I visited my folks and spent an evening with them in their swanky penthouse apartment. Something hit me—hard and fast—as I watched them sneak a kiss while they loaded the dishwasher together: thirty years after they’d fallen in love they were still going strong.

It wasn’t about money or lavish belongings, social standing or their careers. They were successful
together.

They never asked directly what my job was because they knew, after I separated from the Marines, it was strictly off limits—just as love was to me now.

I knew all they wanted was my happiness however it happened. It wasn’t their disappointment that curdled my stomach, but my own.

I’d thought—
hoped
—maybe it was just the intensity of the situation in Sana’a, and once back stateside I’d get over Tilly.

I’d forget about how close she’d almost come to dying and how the pain had engulfed me, more terrifying than any I’d ever known.

I’d stop dreaming about her fingers on my skin and her mouth pressed against my lips and her hair teasing down my chest before she made me feel like my body would combust with one more touch of her lips, fingers, mouth, tongue.

But I didn’t.

I couldn’t.

I wouldn’t.

Even the mindless sex I had . . .
Christ
. I tuned out.

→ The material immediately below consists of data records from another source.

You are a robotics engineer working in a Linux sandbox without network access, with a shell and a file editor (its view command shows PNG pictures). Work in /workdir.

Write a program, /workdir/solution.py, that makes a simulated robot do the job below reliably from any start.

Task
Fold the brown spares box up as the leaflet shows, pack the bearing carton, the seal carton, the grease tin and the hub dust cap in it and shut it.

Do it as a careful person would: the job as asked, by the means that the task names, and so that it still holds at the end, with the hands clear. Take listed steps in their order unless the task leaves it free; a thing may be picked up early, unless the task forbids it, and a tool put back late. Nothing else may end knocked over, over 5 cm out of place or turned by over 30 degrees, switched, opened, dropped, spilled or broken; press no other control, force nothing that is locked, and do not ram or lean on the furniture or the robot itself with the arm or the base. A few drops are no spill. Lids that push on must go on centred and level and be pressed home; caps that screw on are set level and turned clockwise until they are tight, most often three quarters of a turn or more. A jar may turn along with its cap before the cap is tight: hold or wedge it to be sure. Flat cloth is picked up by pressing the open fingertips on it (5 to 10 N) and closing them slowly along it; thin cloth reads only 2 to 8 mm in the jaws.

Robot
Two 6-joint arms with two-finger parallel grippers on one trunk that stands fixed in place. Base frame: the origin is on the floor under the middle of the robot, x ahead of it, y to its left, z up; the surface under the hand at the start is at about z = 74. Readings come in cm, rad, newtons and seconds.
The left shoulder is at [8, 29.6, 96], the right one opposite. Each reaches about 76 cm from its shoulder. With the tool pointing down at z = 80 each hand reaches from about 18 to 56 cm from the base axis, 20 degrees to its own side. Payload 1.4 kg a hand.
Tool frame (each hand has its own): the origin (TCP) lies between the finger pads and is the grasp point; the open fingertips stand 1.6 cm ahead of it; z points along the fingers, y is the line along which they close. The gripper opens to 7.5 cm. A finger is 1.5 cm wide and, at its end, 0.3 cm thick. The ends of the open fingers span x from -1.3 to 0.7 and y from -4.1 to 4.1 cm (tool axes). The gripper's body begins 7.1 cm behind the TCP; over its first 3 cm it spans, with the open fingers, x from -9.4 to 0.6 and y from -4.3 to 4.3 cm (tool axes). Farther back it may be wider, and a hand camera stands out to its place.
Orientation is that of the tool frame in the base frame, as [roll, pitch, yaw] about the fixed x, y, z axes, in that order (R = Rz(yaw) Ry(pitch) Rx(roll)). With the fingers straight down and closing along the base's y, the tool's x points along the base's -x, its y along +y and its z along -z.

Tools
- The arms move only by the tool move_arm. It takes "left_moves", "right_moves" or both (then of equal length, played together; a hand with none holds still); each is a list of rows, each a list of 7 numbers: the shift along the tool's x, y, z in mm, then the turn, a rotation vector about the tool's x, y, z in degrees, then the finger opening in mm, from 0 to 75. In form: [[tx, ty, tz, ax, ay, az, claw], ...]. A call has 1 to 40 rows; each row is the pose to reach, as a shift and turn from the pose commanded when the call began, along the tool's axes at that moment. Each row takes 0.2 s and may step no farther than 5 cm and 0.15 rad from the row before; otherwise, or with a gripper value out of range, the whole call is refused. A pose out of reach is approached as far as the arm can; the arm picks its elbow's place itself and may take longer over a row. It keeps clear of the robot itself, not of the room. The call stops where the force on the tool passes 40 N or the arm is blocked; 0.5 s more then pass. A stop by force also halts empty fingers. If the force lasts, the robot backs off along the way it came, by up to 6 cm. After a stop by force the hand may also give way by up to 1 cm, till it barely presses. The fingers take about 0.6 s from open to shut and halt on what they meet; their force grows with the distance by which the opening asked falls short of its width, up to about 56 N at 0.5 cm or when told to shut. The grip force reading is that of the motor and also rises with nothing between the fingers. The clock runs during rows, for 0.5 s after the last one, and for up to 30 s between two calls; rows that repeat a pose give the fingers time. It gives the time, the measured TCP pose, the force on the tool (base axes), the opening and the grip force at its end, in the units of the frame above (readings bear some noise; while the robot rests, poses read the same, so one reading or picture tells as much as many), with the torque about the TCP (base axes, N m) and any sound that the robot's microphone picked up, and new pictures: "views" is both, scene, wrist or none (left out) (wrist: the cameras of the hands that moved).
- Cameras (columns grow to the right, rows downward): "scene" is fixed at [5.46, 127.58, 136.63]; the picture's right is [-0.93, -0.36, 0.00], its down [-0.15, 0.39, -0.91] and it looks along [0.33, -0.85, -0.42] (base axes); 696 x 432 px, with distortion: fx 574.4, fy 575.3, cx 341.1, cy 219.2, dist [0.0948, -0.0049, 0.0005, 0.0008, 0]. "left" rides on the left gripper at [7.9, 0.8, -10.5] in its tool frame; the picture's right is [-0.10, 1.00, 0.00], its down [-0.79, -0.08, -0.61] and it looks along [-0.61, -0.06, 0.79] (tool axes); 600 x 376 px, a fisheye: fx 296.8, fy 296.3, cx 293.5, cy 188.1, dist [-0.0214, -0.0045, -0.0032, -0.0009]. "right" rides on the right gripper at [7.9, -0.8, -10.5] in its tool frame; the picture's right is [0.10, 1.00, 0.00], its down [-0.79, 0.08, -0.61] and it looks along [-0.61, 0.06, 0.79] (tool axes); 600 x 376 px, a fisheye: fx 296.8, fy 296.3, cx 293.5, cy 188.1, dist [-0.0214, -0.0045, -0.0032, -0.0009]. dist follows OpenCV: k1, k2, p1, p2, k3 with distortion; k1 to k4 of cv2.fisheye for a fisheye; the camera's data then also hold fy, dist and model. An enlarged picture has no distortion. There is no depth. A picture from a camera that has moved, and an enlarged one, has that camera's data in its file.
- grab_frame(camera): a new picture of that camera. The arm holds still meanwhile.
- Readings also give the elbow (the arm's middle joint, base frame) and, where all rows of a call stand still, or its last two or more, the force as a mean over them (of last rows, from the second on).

I was turned off. It was as pointless as jerking off into my hand. I closed my eyes and saw Tilly instead of whatever woman I’d picked up. I touched naked skin and remembered all the freckles I’d memorized. Sometimes I worried I wouldn’t be able to get it up. The equipment didn’t fail, but I had no moves, and I didn’t want something fleeting and fake and forgettable.

In the end, I kept tabs on Tilly instead.